A spontaneous and novel Pax3 mutant mouse that models Waardenburg syndrome and neural tube defects.

Background: Genes responsible for reduced pigmentation phenotypes in rodents are associated with human developmental defects, such as Waardenburg syndrome, where patients display congenital deafness along with various abnormalities mostly related to neural crest development deficiency.

Objective: In this study, we identified a spontaneous mutant mouse line Rwa, which displays variable white spots on mouse bellies and white digits and tail, on a C57BL/6N genetic background. Curly tail and spina bifida were also observed, although at a lower penetrance. These phenotypes were dominantly inherited by offspring. We searched for the genetic mechanism of the observed phenotypes.

Methods: We harnessed a rapid mouse gene mapping system newly developed in our laboratories to identify a responsible gene.

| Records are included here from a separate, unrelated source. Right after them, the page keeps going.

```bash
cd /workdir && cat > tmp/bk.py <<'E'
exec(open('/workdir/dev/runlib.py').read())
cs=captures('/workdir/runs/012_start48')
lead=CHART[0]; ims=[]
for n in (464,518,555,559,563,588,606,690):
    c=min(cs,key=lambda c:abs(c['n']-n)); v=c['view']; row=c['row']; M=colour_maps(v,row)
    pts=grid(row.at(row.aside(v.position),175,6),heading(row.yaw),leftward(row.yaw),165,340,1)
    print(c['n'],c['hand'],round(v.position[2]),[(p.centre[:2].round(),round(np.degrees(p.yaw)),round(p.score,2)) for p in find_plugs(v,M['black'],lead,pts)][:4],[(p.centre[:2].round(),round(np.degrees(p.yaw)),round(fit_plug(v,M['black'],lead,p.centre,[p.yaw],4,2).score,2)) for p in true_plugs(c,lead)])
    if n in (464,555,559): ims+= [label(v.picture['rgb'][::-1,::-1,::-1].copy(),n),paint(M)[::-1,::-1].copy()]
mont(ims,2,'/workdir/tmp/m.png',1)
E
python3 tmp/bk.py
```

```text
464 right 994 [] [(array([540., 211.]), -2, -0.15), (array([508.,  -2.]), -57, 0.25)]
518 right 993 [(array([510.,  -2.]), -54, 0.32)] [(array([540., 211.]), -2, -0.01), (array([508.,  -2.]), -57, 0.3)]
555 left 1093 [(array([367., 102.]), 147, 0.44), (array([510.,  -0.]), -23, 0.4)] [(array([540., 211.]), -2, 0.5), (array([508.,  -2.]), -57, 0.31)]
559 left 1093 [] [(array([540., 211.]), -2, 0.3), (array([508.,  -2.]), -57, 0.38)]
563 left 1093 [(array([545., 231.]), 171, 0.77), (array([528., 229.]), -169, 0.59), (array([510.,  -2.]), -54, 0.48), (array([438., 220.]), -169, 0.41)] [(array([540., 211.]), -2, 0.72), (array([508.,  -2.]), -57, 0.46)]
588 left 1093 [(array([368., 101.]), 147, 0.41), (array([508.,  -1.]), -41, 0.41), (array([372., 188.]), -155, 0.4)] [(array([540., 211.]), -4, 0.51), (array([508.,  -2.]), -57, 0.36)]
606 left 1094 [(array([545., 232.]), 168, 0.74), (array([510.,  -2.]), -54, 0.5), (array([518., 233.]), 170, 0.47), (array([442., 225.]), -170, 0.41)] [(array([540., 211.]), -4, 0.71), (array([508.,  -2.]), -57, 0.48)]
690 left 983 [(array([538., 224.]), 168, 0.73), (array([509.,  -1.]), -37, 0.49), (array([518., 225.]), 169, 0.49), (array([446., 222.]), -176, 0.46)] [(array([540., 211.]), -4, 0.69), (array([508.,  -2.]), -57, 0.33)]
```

Results: We detected a region within chromosome 1 as a probable locus for the causal mutation. Dense mapping using interval markers narrowed the locus down to a 670-kbp region, containing four genes including Pax3, a gene known to be implicated in the types I and III Waardenburg syndrome. Extensive mutation screening of Pax3 detected an 841-bp deletion, spanning the promoter region and intron 1 of the gene. The defective allele of Pax3, named Pax3, lacked the first coding exon and co-segregated perfectly with the phenotypes, confirming its causal nature. The genetic background of Rwa mice is almost identical to that of inbred C57BL/6N.

Conclusion: These results highlight Pax3 mice as a beneficial tool for analyzing biological processes involving Pax3, in particular the development and migration of neural crest cells and melanocytes.